* 25. Juli 1883
† 5. März 1947
von Dietrich Kämper
Essay
Casella hatte seine Heimatstadt Turin verlassen, um in Paris eine bessere, modernen Ansprüchen genügende Musikausbildung zu bekommen. Da er sich der Rückständigkeit des italienischen Musiklebens seiner Zeit vollkommen bewusst war, öffnete er sich rückhaltlos den Einflüssen seiner neuen französischen Umgebung. Der unveröffentlicht gebliebene Erstling Valse-caprice für Klavier (1901/02) hatte, wie der Komponist selbst einräumt, eine geradezu peinliche Ähnlichkeit mit der Musik Gabriel Faurés, und auch das gleichzeitig entstandene Opus 1, die Pavane für Klavier, zeigt die „influenza altamente benifica“ des Lehrers (Casella 1941a, 92). Schon früh erkannte Casella die um 1900 in der französischen Musik ausgeprägte Antinomie Fauré – Debussy. Das Ideal der Anhänger Faurés war eine „musica formale, lineare e contrappuntistica“, das der Anhänger Debussys dagegen eine „musica armonistica, coloristica ed impressionistica“ (Casella 1941a, 121). Die Archaismen der Pavane rufen die Sprache der frühen Klavierstücke Erik Saties in Erinnerung, die Casella damals jedoch wohl noch nicht kannte.
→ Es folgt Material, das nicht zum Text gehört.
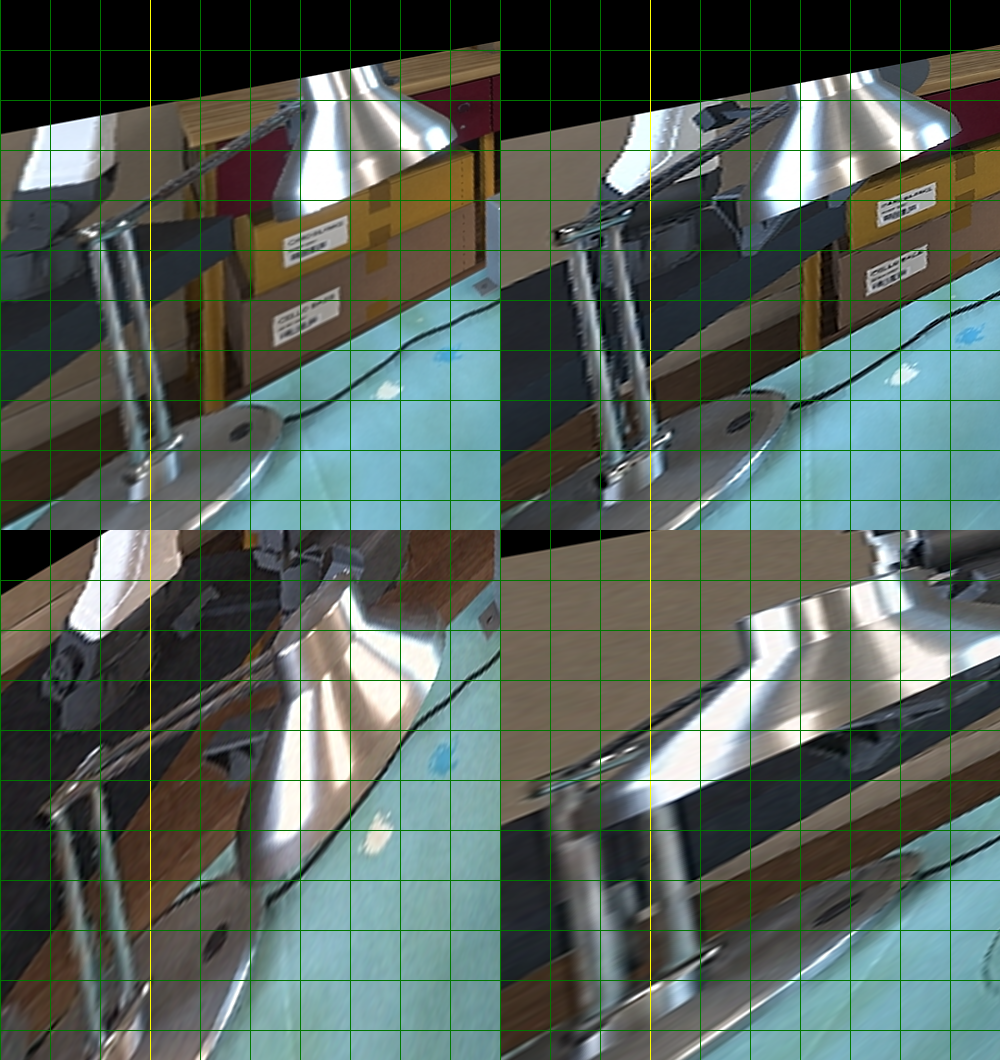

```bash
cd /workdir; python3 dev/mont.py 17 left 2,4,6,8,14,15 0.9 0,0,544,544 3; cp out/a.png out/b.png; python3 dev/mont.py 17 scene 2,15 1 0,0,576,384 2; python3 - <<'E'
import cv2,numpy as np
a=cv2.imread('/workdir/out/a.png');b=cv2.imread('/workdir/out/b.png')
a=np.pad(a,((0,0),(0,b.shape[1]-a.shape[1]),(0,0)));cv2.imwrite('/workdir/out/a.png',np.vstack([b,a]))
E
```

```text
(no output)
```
Auch mag man in dieser Komposition eine Nachwirkung jener „Fêtes galantes“ (1869) Paul Verlaines spüren, die auch Debussys Lieder und Klaviermusik so nachhaltig inspiriert haben.
Die Jahre 1905–09 brachten eine intensive Auseinandersetzung mit den sinfonischen Werken von Richard Strauss und Gustav Mahler. ...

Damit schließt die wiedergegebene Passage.